It’s easy to feel inadequate when it comes to your retirement savings, especially since there is no lack of motivation to make you feel that way. Bloggers like me get to sound smart when we scare you with what is essentially basic math; investment companies get to come to your rescue with savings vehicles; and there is, of course, the inconvenient truth that many of us are lacking in actual savings.

This is not the normal sort of thing you’ll hear from me on this site, but I think it bears mentioning. Investing is a great thing, as long as you have the rest of your financial house in order.

The Set Up

It goes something like this: Responsible Rex graduates college with about $2 in student debt and begins saving 50% of his $80,000 starting salary, while Flighty Fran waits until she turns 50 to start saving 5% of her $30,000 salary. Responsible Rex retires with billions at 55, while Fran retires at 92 and moves into Rex’s basement (which he is renting out for extra retirement income so he can afford a nicer yacht.)

Some of us want to be Rex and others are afraid of being Fran, but either way, we swallow the story hook, line, and sinker and scramble to increase our retirement savings contribution and make it our number one priority. In the process, we may neglect the more foundational areas of personal finance.

Obvious Fact: Saving is Important

I write about investments, so (as you might imagine) I’m a huge fan of Retirement Saving. I would let Retirement Saving autograph my shirt at a concert, an honor previously reserved only for Bruce Springsteen (who has not yet taken me up on it, but I am persistent.) But the blazing neon sign of Retirement Saving can blind us to less visible figures like Budget and Emergency Fund, or even Retirement Saving’s archenemy, Consumer Debt.

I am not a fan of being scared into doing anything, no matter how inherently sensible it seems. It isn’t necessarily smart to rush headlong into Investment Land if you haven’t spent enough time in the Kingdom of Basic Needs. Don’t be so worried about tomorrow that you fail to take care of today.

The Pyramid of Financial Needs

Retirement saving is a big topic these days, and for good reason.  But it's important to make sure you have the basics covered first.

Arguably, the most common visual for the hierarchy of financial needs is a pyramid (because pyramids are structurally hierarchical. It makes sense.) The base of the pyramid is cash management.

Quite simply, cash is first because it will determine your success at every other level of the pyramid. It’s impressive to be saving 30% of your income for retirement. It is less so if you’re racking up debt at the same pace. For some of us, keeping this level in order comes naturally, but most of us have to work at it. If you are in the former category, try to keep the smugness to a minimum. It’s annoying. If you are in the latter, accept it and move on. There are worse things in life.

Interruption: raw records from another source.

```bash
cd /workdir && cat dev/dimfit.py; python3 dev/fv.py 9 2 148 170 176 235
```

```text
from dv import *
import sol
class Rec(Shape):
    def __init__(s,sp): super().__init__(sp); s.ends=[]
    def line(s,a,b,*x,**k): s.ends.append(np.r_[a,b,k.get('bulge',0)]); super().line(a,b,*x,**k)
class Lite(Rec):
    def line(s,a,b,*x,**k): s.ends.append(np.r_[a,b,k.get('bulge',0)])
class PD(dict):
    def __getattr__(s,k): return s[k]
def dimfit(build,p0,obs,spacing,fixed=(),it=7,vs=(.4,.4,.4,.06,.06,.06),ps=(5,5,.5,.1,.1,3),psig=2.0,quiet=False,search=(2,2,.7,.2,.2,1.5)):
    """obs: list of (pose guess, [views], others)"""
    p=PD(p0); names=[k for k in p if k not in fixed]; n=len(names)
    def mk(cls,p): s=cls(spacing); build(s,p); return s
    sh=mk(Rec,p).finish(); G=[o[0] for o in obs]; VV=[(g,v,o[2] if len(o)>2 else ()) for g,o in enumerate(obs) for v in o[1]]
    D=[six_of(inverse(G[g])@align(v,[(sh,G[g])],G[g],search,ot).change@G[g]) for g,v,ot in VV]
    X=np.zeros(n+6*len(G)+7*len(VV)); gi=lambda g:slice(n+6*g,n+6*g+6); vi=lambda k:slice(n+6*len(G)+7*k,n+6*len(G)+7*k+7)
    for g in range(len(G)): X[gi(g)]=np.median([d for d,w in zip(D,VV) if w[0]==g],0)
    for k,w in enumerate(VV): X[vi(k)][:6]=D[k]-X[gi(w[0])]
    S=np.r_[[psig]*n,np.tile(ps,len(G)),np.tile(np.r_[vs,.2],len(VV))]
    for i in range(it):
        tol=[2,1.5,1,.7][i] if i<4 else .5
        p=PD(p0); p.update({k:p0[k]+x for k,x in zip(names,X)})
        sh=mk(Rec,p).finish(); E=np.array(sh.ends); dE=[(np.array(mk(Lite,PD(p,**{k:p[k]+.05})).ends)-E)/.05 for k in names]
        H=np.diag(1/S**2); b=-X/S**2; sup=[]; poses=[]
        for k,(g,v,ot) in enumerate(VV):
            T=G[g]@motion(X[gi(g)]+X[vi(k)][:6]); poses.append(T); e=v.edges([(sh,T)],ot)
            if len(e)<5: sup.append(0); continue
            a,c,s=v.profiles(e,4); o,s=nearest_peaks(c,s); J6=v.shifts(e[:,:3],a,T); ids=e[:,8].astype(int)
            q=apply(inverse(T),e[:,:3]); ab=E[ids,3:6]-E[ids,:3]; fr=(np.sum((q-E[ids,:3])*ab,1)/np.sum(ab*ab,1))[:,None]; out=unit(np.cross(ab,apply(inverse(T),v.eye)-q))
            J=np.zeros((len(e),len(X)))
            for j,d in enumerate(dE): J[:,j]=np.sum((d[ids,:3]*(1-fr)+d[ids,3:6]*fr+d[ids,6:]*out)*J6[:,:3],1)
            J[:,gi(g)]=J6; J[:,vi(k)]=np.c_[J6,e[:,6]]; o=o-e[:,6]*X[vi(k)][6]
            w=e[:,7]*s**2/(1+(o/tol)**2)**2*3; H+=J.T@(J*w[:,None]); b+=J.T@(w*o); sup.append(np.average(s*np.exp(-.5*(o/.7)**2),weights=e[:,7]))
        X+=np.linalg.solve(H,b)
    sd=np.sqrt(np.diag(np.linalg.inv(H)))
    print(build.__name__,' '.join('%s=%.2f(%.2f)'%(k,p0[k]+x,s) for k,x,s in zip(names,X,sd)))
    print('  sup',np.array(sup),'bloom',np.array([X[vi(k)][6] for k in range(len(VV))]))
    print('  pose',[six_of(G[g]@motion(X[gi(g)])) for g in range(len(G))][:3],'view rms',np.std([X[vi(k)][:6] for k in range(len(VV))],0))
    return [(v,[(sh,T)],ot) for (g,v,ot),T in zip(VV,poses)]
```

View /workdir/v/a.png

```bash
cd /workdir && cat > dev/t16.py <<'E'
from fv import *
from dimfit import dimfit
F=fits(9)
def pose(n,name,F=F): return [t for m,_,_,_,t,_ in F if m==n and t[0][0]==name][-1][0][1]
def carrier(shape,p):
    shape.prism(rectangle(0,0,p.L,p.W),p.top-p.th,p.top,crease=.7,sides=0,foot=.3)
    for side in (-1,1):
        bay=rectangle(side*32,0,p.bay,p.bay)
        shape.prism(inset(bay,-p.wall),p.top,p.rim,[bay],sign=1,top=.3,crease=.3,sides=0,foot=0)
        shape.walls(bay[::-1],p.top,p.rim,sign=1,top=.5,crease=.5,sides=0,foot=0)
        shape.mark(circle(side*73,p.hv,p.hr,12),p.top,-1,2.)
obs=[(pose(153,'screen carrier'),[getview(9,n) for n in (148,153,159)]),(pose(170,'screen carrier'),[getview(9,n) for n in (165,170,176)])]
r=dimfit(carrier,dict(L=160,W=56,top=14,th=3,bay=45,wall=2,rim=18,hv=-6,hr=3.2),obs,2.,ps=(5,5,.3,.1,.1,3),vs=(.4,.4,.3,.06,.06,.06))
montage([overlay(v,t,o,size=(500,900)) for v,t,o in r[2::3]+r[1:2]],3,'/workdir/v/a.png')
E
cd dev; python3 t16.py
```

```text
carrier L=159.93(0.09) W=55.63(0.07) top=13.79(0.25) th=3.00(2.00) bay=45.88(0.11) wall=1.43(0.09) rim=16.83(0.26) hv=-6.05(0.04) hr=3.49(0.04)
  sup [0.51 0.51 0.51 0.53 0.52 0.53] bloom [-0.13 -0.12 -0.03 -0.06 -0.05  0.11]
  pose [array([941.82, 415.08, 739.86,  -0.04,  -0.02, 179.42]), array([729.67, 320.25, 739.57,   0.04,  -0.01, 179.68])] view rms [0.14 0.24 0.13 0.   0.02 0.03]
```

Most immediately, successful cash management means that you have the funds to protect yourself from risk. When most of us think of risk, we immediately think of insurance. And there is definitely insurance at this level – life, health, disability, property, and casualty insurance are some major categories, with additional liability for some of us if circumstances warrant. Another piece I put at this level is your emergency fund. (Others may argue that the emergency fund belongs with cash. I’m fine with that as long as you have one.)

Once you’ve put a harness on your spending and protected yourself from the unexpected, you are ready to begin saving for your future.


Now that I’ve laid out this neat, logical plan, I’m going to mess it up with a few exceptions to the general order of things. First is 401(k). Responsible Rex may be annoying, but he’s not entirely misguided. If your employer offers a 401(k), go ahead and sign up. If your employer matches your contributions, then contribute at least to the match. Why? Because it’s FREE MONEY.

Another area where you might consider jumping levels is life insurance, if you have dependents who will not be able to fend for themselves in the event of your demise.  None of us is guaranteed tomorrow, so regardless of where you are on your climb, make life insurance a priority.

Today vs. Tomorrow

To quote a character from my daughter’s current favorite movie (and the inspiration for this particular post), Seymour S. Sassafrass, “It’s important to dream about tomorrow, but you have to take care of today. It’s a classic today/tomorrow problem.”